Le département de l'Hérault, tiré par le dynamisme de la ville de Montpellier, 2e ville de la région, connaît une croissance démographique qui ne faiblit pas. Cette croissance s'accompagne de créations d'emploi, principalement dans l'économie tertiaire. Néanmoins, le taux d’activité demeure plus faible que la moyenne nationale et le taux de chômage croît plus vite en cette période de crise. Les revenus sont moindres dans le département qu’en région, notamment les revenus des plus modestes et font apparaître de fortes disparités.

Avec 6 101 km², l’Hérault est un département moyen en superficie. Situé au sud-est de la région Languedoc-Roussillon-Midi-Pyrénées (LRMP), il bénéficie d’une côte principalement sableuse offrant 87 km de littoral. Le relief est marqué à l'ouest et au nord-ouest par le rebord méridional du Massif central. Les massifs du Caroux et de l’Espinouse sont les points culminants du département. S’étagent ensuite jusqu’à la mer les zones de garrigue, les plaines agricoles et les étangs (figure 1). L’Hérault est limitrophe de quatre départements : l’Aude, le Tarn, l’Aveyron et le Gard.

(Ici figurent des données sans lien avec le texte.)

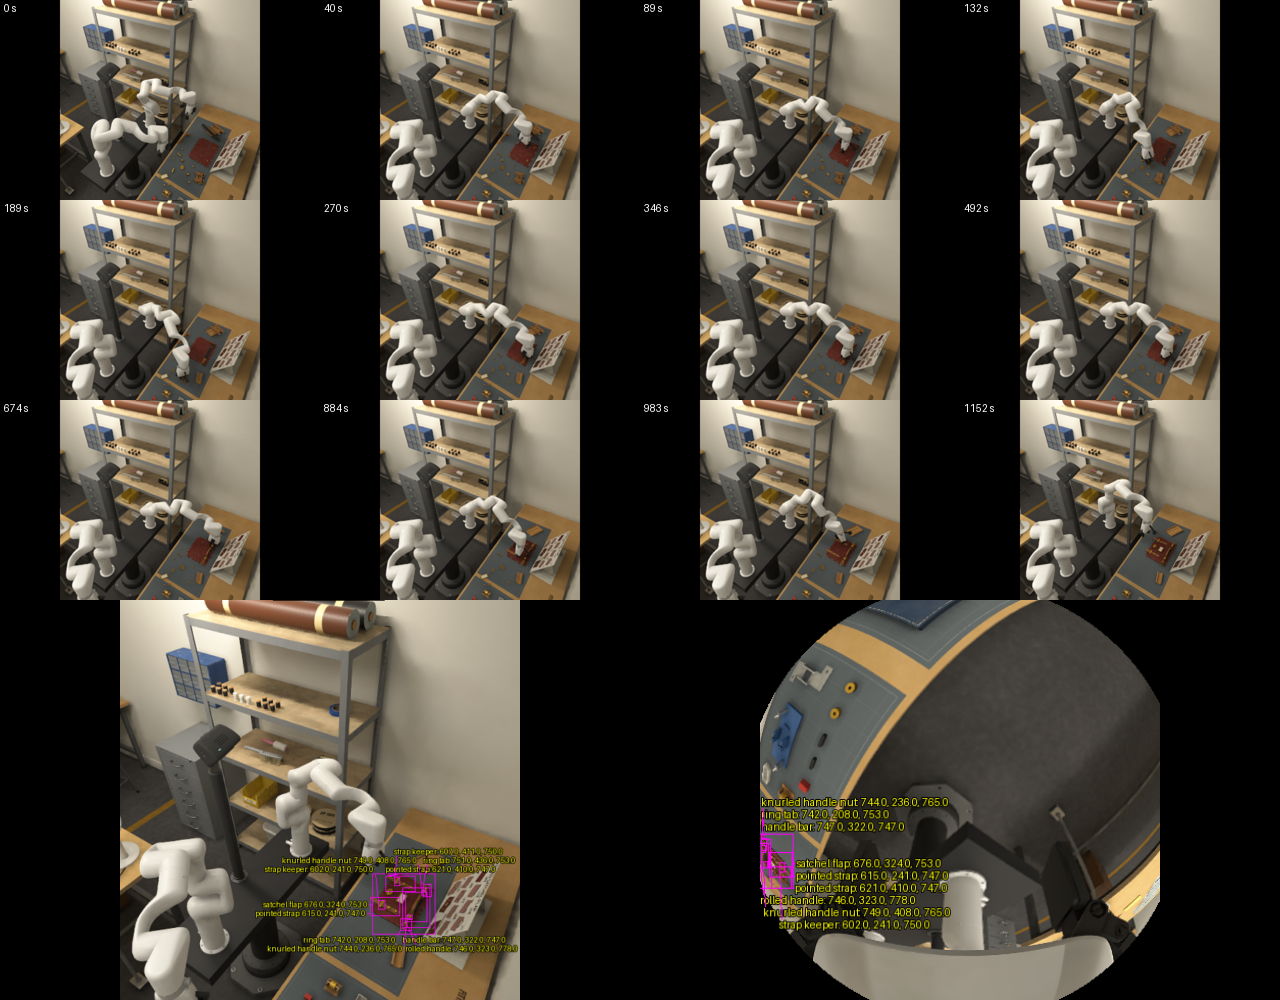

Figure_1 – Un département entre mer et montagne - Carte du département de l'Hérault

  • © IGN – Insee 2016

Montpellier, ville principale de l’Hérault et 2e ville de la région

L’armature urbaine de l’Hérault s’articule autour d’un réseau de villes le long du pourtour méditerranéen, au premier rang desquelles figure Montpellier. Son unité urbaine compte 406 900 habitants en 2012, soit 38 % de la population totale du département. Les unités urbaines de Sète, 91 100 habitants, de Béziers, 87 200 habitants et de Lunel, 49 200 habitants, sont les trois autres grandes unités urbaines du département. Entre 2007 et 2012, la population de l’ensemble des principales unités urbaines du département poursuit sa croissance à un rythme annuel de + 1,1 %. Entre 2007 et 2012, la population de l’unité urbaine de Montpellier a augmenté de 4 550 habitants chaque année, soit + 1,2 % par an, celle de Sète de 860 habitants par an (+ 1,0 %), celle de Lunel de 640 habitants (+ 1,4 %). La population de l’unité urbaine de Béziers connaît une croissance relativement plus faible : + 360 habitants par an sur la période, à un rythme de + 0,4 %. Les croissances de population les plus soutenues sont celles des unités urbaines d’Agde avec + 3,2 % chaque année, soit + 710 habitants et de Mauguio avec + 1,5 % d’augmentation annuelle, soit + 240 habitants.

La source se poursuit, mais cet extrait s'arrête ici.